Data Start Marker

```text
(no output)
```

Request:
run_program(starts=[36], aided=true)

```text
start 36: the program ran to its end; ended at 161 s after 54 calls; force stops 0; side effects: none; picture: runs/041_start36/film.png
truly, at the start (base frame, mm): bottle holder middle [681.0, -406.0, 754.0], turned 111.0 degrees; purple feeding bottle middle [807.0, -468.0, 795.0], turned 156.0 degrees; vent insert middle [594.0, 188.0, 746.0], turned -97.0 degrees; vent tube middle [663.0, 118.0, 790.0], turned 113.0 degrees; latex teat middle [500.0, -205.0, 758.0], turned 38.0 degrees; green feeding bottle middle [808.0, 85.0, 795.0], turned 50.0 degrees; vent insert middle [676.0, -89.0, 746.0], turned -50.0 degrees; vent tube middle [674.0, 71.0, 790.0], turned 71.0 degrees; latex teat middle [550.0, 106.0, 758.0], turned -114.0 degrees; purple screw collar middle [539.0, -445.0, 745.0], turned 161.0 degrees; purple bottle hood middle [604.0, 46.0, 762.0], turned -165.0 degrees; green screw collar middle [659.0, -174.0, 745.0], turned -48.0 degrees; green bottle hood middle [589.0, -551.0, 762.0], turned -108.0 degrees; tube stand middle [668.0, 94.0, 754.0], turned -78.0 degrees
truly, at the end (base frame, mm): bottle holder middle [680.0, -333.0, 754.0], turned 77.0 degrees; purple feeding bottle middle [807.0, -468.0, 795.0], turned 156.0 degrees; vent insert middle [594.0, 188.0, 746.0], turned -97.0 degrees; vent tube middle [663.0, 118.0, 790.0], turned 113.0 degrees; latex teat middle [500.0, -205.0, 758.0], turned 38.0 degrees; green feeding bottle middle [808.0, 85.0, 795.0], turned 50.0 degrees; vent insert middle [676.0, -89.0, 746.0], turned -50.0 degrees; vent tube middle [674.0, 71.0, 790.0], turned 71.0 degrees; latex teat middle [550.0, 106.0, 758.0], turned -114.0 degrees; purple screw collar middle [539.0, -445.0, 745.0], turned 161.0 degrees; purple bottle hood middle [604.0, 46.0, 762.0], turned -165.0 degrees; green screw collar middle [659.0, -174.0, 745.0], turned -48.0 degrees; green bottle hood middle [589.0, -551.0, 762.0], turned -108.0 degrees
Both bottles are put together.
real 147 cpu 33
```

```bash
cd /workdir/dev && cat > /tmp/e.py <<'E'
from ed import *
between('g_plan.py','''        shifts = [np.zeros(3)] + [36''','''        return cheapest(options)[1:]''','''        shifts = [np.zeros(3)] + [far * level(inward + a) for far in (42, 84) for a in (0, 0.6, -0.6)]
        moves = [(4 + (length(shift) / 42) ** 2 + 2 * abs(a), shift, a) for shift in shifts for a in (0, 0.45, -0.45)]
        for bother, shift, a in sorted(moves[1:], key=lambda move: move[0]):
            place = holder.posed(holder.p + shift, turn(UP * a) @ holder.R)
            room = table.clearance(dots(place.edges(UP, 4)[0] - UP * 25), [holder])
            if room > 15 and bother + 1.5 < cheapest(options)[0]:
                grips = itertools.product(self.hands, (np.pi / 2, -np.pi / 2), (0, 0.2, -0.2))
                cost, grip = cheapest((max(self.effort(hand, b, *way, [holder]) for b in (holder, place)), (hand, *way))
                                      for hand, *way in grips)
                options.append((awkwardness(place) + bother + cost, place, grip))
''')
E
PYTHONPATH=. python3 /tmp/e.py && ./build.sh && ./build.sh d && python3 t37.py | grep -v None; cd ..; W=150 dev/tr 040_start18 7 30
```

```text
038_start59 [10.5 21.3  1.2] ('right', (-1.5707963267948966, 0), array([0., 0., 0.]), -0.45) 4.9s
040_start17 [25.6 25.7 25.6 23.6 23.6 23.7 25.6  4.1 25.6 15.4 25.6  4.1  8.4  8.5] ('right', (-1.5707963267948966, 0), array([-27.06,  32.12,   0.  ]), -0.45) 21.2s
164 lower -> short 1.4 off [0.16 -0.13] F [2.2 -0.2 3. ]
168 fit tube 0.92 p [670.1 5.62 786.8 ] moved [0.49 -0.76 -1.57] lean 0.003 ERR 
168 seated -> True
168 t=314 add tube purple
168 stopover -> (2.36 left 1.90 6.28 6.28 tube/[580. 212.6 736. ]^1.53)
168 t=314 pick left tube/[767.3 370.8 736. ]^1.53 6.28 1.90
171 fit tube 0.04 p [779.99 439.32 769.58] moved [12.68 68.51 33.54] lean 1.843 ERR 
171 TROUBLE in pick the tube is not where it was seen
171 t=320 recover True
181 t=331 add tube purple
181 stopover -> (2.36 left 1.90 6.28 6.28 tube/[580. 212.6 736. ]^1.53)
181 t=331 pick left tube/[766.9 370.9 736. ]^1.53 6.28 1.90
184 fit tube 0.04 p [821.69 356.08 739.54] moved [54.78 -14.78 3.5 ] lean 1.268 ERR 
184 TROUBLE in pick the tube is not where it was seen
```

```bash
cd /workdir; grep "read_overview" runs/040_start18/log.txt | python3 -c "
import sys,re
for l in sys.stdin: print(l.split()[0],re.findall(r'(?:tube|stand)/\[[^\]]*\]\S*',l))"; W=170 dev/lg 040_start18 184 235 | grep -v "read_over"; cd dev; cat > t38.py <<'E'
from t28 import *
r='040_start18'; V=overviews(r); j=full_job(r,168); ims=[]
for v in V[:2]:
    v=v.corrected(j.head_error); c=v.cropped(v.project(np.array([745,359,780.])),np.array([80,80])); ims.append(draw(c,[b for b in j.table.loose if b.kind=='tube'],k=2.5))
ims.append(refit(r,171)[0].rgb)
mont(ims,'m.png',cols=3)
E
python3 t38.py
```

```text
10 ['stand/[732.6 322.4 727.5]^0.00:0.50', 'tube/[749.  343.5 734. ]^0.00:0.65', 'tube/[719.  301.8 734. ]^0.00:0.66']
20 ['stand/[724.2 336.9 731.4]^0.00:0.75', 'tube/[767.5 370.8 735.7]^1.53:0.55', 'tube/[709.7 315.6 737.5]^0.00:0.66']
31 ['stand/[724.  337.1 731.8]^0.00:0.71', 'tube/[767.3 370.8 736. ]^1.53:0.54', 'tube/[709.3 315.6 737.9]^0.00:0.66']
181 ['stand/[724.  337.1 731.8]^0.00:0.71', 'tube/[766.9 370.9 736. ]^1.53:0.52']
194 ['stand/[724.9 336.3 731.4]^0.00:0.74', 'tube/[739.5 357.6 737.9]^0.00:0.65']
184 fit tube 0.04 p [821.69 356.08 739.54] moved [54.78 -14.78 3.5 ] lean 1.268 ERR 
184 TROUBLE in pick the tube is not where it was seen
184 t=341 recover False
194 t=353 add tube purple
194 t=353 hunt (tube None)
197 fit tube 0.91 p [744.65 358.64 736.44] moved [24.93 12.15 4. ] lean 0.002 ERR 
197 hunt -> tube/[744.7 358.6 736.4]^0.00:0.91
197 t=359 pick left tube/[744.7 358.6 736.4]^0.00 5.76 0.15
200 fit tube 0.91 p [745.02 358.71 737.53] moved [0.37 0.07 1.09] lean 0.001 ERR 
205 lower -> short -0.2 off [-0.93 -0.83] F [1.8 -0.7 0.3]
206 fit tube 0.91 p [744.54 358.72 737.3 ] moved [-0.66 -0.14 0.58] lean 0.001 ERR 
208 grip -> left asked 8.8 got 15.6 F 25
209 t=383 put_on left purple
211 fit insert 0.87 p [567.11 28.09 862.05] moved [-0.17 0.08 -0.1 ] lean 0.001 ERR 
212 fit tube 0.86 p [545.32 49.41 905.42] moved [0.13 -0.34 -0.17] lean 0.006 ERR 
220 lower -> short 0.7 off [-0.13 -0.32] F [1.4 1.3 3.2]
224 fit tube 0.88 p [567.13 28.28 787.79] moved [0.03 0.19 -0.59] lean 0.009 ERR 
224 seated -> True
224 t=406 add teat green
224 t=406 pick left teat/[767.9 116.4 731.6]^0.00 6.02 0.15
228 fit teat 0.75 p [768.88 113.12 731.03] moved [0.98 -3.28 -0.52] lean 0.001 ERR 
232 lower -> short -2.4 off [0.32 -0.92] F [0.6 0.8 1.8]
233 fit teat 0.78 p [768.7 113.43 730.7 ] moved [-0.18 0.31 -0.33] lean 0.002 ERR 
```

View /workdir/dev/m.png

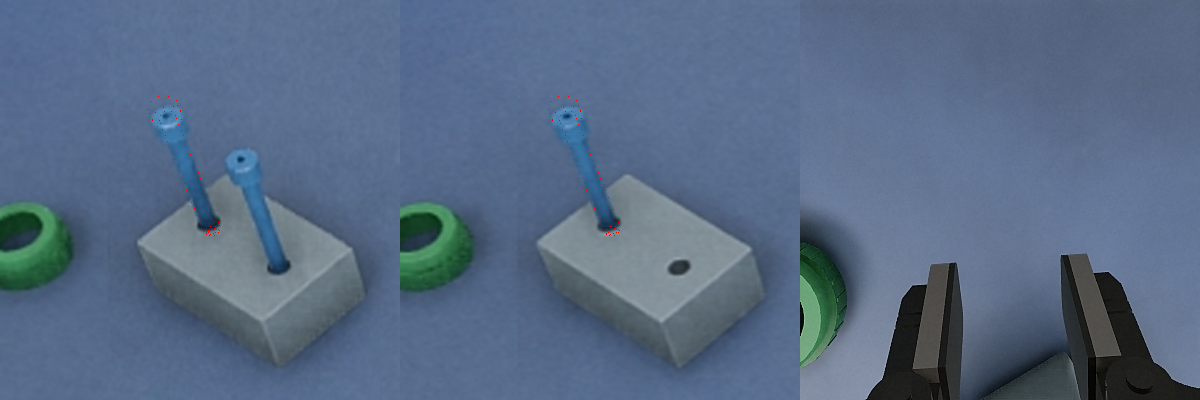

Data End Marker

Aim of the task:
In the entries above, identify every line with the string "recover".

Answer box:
171 t=320 recover True
184 t=341 recover False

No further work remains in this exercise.